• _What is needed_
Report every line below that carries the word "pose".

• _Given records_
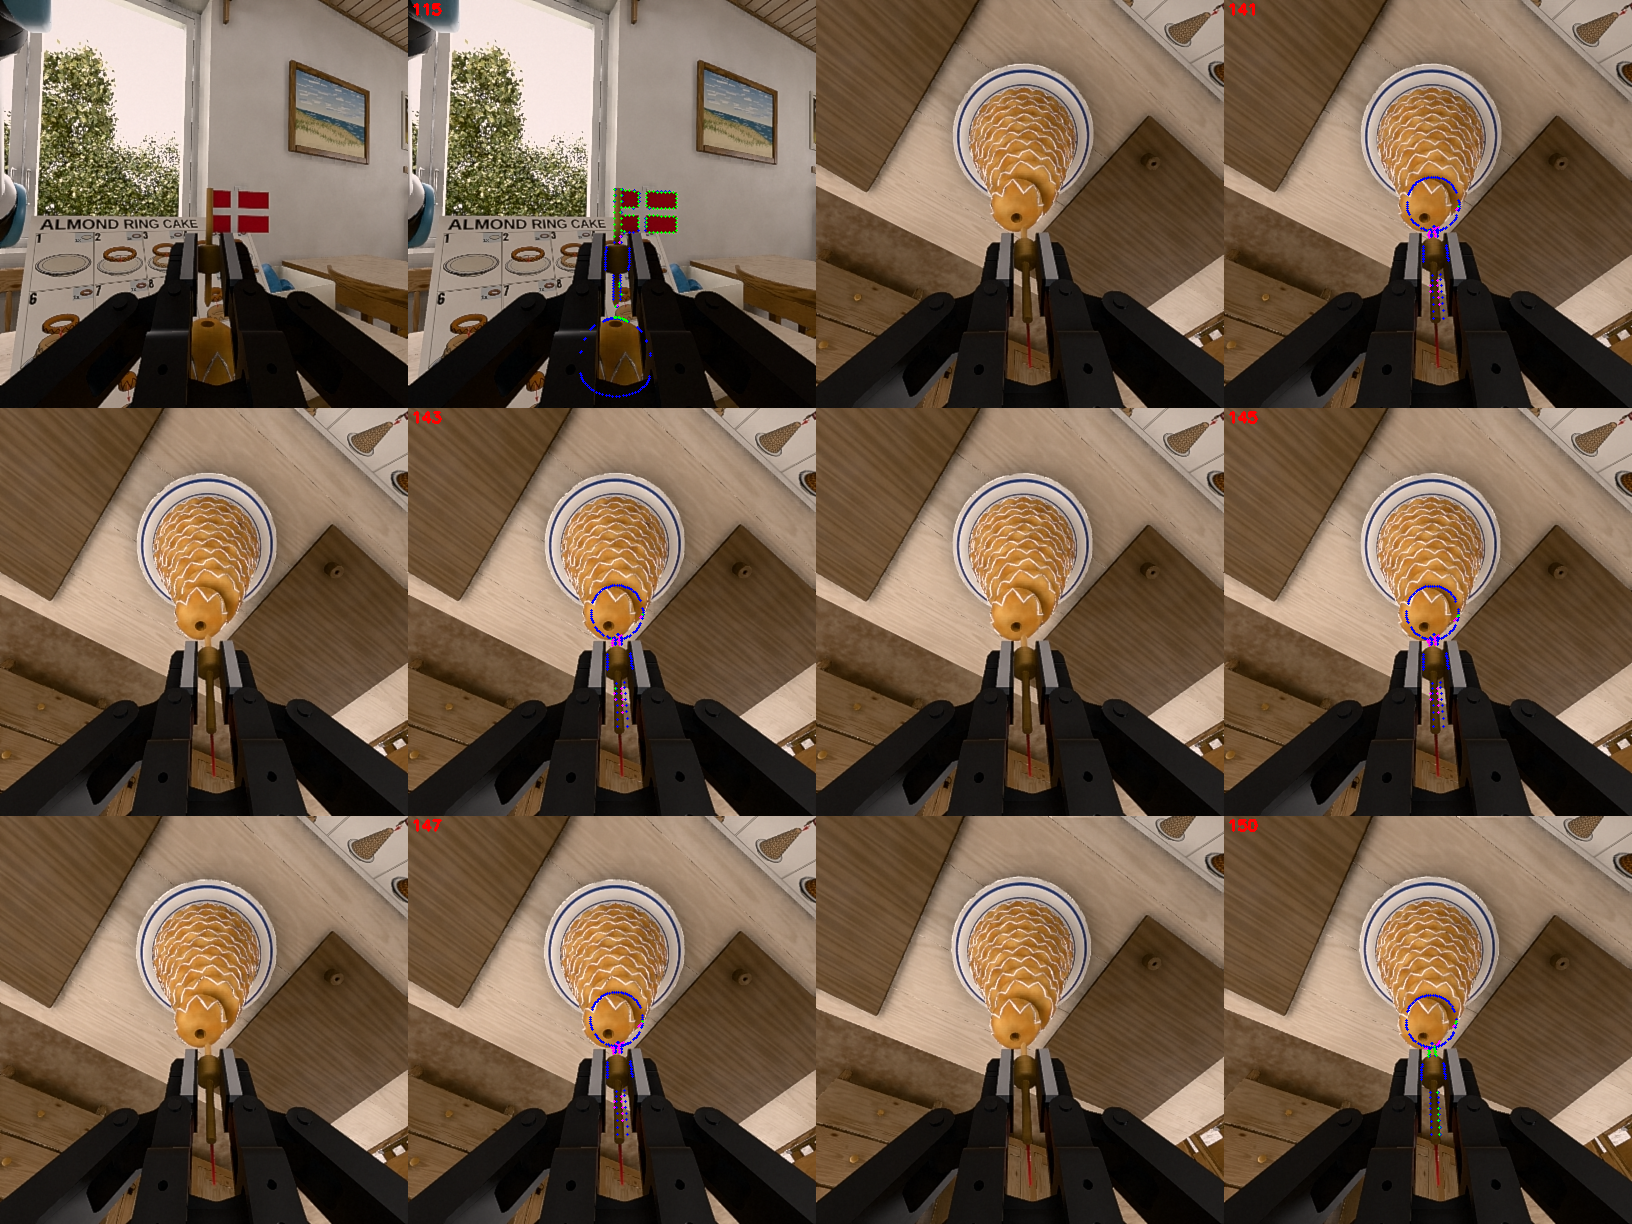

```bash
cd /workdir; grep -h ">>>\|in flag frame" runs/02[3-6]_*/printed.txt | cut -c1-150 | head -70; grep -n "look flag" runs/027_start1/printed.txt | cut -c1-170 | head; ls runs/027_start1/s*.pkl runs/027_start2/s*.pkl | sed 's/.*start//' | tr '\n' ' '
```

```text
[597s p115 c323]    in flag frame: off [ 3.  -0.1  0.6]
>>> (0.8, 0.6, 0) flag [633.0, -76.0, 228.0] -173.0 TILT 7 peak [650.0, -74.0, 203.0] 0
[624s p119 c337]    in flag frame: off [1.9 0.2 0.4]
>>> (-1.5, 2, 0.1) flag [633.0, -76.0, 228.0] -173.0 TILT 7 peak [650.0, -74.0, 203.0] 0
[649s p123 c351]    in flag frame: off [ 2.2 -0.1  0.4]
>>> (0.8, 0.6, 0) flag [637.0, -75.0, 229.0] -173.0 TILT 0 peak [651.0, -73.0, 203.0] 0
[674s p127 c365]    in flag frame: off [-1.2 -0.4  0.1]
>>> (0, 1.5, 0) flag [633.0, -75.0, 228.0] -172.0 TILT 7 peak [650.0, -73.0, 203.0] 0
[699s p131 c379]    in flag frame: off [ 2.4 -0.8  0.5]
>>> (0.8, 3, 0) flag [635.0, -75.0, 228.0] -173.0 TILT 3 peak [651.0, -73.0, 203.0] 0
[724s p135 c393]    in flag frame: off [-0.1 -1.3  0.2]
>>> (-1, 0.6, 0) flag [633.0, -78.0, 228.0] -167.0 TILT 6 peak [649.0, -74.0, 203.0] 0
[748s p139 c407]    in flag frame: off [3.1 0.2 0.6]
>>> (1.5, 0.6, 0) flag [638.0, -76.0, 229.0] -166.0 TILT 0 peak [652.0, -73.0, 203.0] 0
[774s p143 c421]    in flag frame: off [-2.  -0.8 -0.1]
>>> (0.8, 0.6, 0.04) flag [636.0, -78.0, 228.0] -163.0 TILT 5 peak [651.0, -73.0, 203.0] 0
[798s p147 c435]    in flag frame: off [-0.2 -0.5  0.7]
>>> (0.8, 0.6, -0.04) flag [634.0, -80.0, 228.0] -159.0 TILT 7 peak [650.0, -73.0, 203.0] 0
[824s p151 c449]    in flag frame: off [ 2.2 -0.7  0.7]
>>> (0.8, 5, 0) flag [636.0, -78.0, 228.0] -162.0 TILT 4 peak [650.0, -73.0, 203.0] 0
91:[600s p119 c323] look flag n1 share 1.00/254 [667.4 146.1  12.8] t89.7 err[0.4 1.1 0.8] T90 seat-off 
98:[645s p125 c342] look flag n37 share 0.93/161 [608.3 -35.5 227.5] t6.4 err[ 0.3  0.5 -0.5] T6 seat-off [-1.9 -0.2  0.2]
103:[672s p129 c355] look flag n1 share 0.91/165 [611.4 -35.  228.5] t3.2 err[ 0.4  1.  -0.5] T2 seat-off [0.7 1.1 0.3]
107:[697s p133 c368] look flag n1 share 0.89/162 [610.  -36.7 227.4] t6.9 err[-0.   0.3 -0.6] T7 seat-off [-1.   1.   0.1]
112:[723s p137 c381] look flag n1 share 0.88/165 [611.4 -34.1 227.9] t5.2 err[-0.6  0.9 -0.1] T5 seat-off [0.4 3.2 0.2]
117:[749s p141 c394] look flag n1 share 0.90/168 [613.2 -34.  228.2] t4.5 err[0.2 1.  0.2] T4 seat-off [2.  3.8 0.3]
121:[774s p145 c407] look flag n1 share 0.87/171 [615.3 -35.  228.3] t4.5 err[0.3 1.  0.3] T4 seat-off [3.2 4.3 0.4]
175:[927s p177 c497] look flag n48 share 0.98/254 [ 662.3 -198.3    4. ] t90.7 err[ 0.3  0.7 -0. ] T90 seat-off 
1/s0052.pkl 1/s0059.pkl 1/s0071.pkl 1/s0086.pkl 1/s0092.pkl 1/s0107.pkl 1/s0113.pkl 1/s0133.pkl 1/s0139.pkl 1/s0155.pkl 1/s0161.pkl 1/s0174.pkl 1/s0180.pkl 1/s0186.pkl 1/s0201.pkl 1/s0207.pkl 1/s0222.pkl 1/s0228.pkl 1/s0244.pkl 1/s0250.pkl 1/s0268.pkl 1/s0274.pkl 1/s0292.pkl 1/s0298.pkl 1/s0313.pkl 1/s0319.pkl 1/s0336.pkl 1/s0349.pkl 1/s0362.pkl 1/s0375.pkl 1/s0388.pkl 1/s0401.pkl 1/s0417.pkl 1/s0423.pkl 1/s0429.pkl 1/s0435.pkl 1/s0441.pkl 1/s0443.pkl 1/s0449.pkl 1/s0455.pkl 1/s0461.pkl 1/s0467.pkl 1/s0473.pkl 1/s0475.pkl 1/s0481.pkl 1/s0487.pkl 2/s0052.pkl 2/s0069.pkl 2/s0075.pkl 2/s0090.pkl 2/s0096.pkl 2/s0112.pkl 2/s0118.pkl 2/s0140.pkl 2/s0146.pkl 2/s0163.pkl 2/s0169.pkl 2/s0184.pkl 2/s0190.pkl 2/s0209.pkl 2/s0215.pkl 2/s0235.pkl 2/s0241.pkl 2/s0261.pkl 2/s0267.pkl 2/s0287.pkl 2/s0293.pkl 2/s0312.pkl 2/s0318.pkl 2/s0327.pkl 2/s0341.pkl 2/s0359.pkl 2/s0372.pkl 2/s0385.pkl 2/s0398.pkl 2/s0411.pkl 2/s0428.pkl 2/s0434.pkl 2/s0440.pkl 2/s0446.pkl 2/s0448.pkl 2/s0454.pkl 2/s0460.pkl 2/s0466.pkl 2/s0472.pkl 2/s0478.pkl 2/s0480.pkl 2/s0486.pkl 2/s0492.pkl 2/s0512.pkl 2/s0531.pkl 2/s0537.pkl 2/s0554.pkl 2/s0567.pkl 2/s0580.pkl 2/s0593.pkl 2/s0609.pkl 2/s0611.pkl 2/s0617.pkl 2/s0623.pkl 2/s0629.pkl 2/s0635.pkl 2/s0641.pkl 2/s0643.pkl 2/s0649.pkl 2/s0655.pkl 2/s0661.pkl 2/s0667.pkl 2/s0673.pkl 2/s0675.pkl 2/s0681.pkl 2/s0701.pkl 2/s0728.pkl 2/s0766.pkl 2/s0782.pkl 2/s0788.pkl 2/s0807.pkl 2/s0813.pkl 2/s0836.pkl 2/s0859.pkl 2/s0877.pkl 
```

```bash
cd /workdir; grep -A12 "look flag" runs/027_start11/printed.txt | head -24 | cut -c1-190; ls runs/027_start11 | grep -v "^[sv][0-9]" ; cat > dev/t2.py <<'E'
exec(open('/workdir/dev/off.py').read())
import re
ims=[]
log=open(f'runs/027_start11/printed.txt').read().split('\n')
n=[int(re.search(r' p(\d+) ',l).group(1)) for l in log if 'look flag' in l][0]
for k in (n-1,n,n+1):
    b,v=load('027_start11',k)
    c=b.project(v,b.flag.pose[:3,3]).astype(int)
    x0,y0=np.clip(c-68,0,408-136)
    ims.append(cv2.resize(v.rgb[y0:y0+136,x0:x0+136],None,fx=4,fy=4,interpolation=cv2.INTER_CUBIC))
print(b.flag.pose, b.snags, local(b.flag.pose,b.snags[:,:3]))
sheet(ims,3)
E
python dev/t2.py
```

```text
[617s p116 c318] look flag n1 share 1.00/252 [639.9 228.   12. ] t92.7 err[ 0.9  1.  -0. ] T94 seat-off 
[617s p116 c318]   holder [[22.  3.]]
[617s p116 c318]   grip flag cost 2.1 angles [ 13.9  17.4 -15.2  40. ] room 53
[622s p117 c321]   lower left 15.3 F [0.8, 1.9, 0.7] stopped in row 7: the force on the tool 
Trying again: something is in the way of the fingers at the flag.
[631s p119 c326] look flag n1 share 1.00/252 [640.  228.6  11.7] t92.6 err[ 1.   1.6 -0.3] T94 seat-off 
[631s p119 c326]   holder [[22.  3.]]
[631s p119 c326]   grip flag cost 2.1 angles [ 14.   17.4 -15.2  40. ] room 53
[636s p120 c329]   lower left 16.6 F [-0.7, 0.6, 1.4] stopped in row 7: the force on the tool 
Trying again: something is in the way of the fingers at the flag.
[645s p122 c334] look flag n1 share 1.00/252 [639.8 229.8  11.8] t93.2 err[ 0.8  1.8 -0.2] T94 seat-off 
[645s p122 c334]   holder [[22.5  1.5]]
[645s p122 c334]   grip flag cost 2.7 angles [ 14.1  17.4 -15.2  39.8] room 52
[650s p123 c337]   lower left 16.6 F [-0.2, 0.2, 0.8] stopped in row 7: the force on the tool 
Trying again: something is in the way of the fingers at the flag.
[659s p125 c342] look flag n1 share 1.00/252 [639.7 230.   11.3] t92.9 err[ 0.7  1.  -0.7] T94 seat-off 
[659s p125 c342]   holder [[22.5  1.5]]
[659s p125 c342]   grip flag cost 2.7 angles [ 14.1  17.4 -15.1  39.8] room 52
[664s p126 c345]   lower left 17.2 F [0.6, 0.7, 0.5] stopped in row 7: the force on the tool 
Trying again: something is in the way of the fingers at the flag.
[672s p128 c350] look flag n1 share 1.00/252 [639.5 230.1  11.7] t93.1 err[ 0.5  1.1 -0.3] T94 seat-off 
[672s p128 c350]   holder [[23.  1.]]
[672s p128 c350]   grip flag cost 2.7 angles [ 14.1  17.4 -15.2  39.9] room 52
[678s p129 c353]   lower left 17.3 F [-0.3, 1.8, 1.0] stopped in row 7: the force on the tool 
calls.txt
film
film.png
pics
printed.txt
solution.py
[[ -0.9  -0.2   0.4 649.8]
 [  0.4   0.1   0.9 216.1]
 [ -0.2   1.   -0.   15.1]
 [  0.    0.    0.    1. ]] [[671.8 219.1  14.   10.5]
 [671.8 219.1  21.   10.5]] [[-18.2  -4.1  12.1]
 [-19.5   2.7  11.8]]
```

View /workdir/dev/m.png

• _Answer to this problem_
    c=b.project(v,b.flag.pose[:3,3]).astype(int)
print(b.flag.pose, b.snags, local(b.flag.pose,b.snags[:,:3]))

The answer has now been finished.